他没有叩首,只是挺直着脊梁,仰望着那些沉默的祖先,声音嘶哑,却清淅地在死寂的祠堂中回荡,带着一种告罪般的沉痛,又带着一种不容置疑的决断:
“列祖列宗在上……”
“不肖子孙顾伯山,无能累及家族,山穷水尽……”
“皆为薪柴……”那四个字在他心间反复灼烧,“今日,便让我这最后一截枯柴,烧完最后一点光亮!”
“今……唯有此残躯败骨,或可换得微薄资粮,为我顾氏……延续一线香火……搏一份……微末可能……”
“此举……沾污门楣,辱没先祖……伯山……万死难辞其咎!”
“但……‘不可永为奴’!”他几乎是嘶吼着说出族训的最后半句,额头顶着冰冷的地面,肩膀剧烈颤斗,“我卖的是这副皮囊骨血,不是顾氏的魂!今日契约,必有尽时!我顾家可以死绝于此地,但绝不绝于奴籍!”
“请祖宗容我……这最后一遭!”
说完,他重重地、一下一下地,将额头磕在冰冷的地面上。
咚!
咚!
咚!
沉闷的声响,如同丧钟,敲击在每个族人的心上。
没有人再说话。
没有人再哭泣。
只有那一声声磕头的闷响,在死寂的祠堂中回荡,混合着无尽的屈辱、悲壮和一丝被逼到绝境的疯狂。
顾伯山最终直起身,额上一片青紫红肿,隐隐渗出血丝。

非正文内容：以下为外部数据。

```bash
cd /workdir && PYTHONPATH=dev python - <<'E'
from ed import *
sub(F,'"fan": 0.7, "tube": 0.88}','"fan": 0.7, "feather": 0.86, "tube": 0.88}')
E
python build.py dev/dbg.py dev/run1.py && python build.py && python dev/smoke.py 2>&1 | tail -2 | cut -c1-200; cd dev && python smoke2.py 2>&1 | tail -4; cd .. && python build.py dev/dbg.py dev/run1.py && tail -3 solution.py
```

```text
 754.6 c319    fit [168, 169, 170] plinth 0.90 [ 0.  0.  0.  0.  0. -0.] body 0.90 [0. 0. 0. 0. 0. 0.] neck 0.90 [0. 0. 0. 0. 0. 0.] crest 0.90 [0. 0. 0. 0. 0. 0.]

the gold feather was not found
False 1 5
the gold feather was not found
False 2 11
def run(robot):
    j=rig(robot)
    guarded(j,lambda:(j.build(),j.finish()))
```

他面无表情,眼神冰冷如同磐石。
他站起身,不再看任何人,径直走向祠堂角落,从一堆杂物中,翻找出了一卷空白陈旧、却隐隐散发着微弱灵力波动的兽皮卷——那是顾家早已废弃不用的、最初级的契约卷轴,或许还能在黑市被认可。
他将卷轴揣入怀中,最后看了一眼昏死的儿子和泪流满面的妻子,目光复杂到难以形容,有痛楚,有不舍,有决绝……
最终,所有情绪都化为一片死寂的冰冷。
他转身,大步走向祠堂门口。
身影决绝,一如赴死。
他不是走去为奴,他是走去燃烧。如同奔赴一场早已注定的献祭。
家族的最终决择,以最惨烈的方式,尘埃落定。
下一步,便是那通往百骸楼深处,以身为薪,点火开路的……最后路途。